Heard takin a pee various places:

Jon Stewart (short guy…had to use the kiddie pisser)
Stephen Baldwin (walked up…cracked neck…and sounded like he opened up a firehose…full 3 minutes solid DOOOOOOSH)

can’t remember anyone else

I’m not a guy, but I have a “next to a celeb” story too – in a rather famous and posh NYC restaurant, the woman in the stall next to mine asked if I had a ‘square to spare’ for her. As soon as I heard her speak, I was almost positive who she was, but I kept my cool, passed a handful of tissue under the wall, finished up, and managed to meet the one and only Tina Turner at the sinks as we both washed our hands. She looked kinda peeved and turned to me and said “You’d think a place with a $30 shrimp cocktail on the menu could manage to keep the stalls stocked, wouldn’t you?” All I could do was smile and nod, and as she left I said “I’m glad I could help you out!” like a buffoon and she just smiled and waved.

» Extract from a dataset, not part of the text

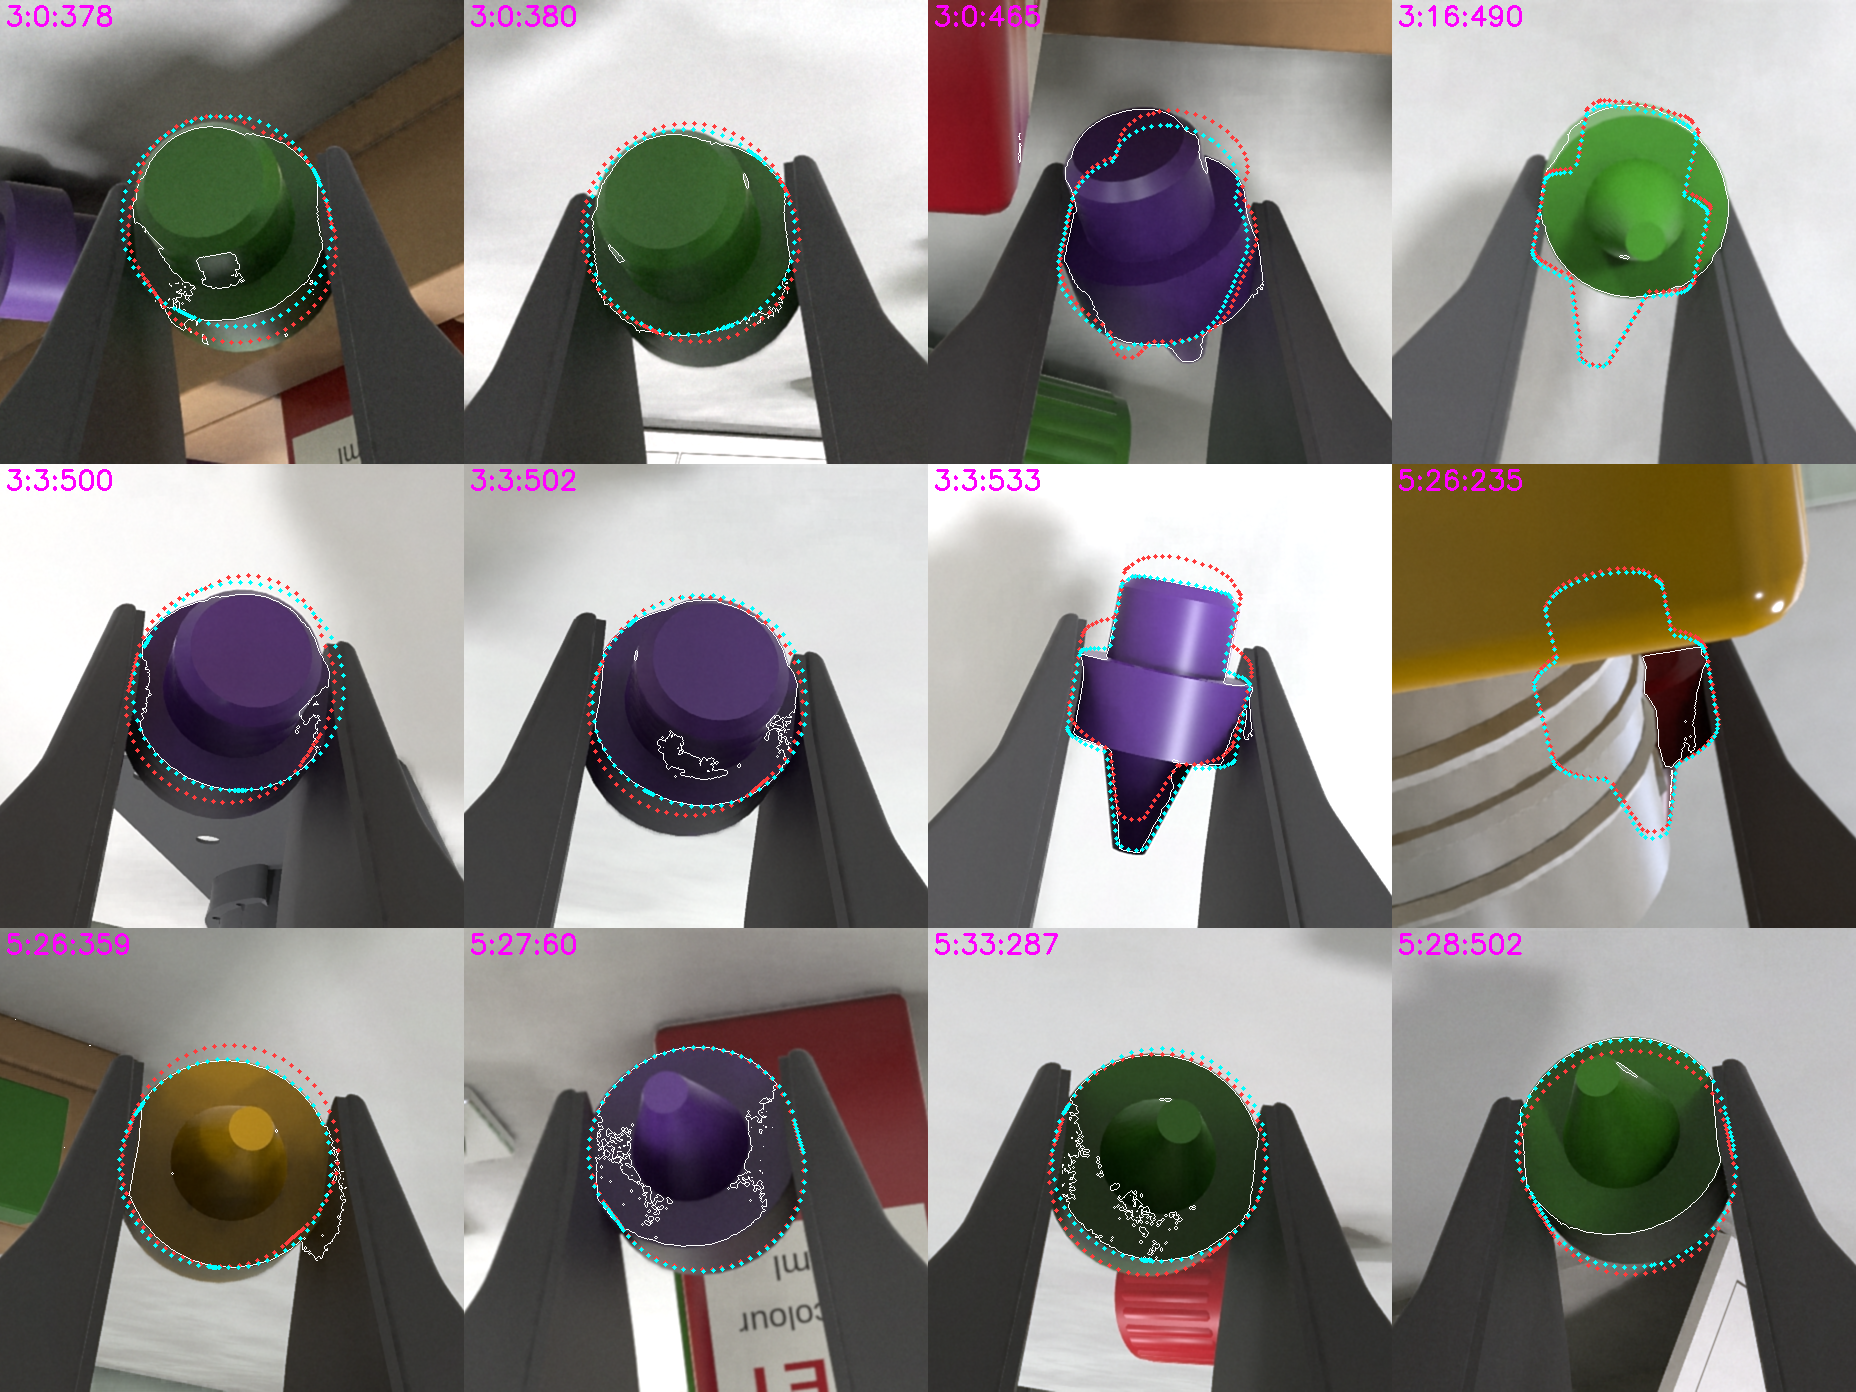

Is it just me, or does the phrase “scoop up a floater” sound like a very short biography of JFK Jr.?

beating a hasty exit

Celebriies pee?!?!!? :eek:

Olentzero, that was so wrong, but so funny.

I pee’d next to Gabriel Byrne. We then shared a heineken that he smuggled into the wedding. (Wedding only had wine and champaign).

Turns out his publicist is from the area and was the groom’s cousin so he tagged along.

I’m Irish too so don’t bother asking me if I checked out his size. I already know the answer.

Ya I peed in a stall that was in the middle of two other stalls that were occupied by these celebs: ariana grande and Selena gomez. I knew because when I came out Selena gomez and ariana grande came out, and I stared into their beautiful gleaming eyes. Hey @arianajorge, nice story I believe u cuz I asked her when I saw her.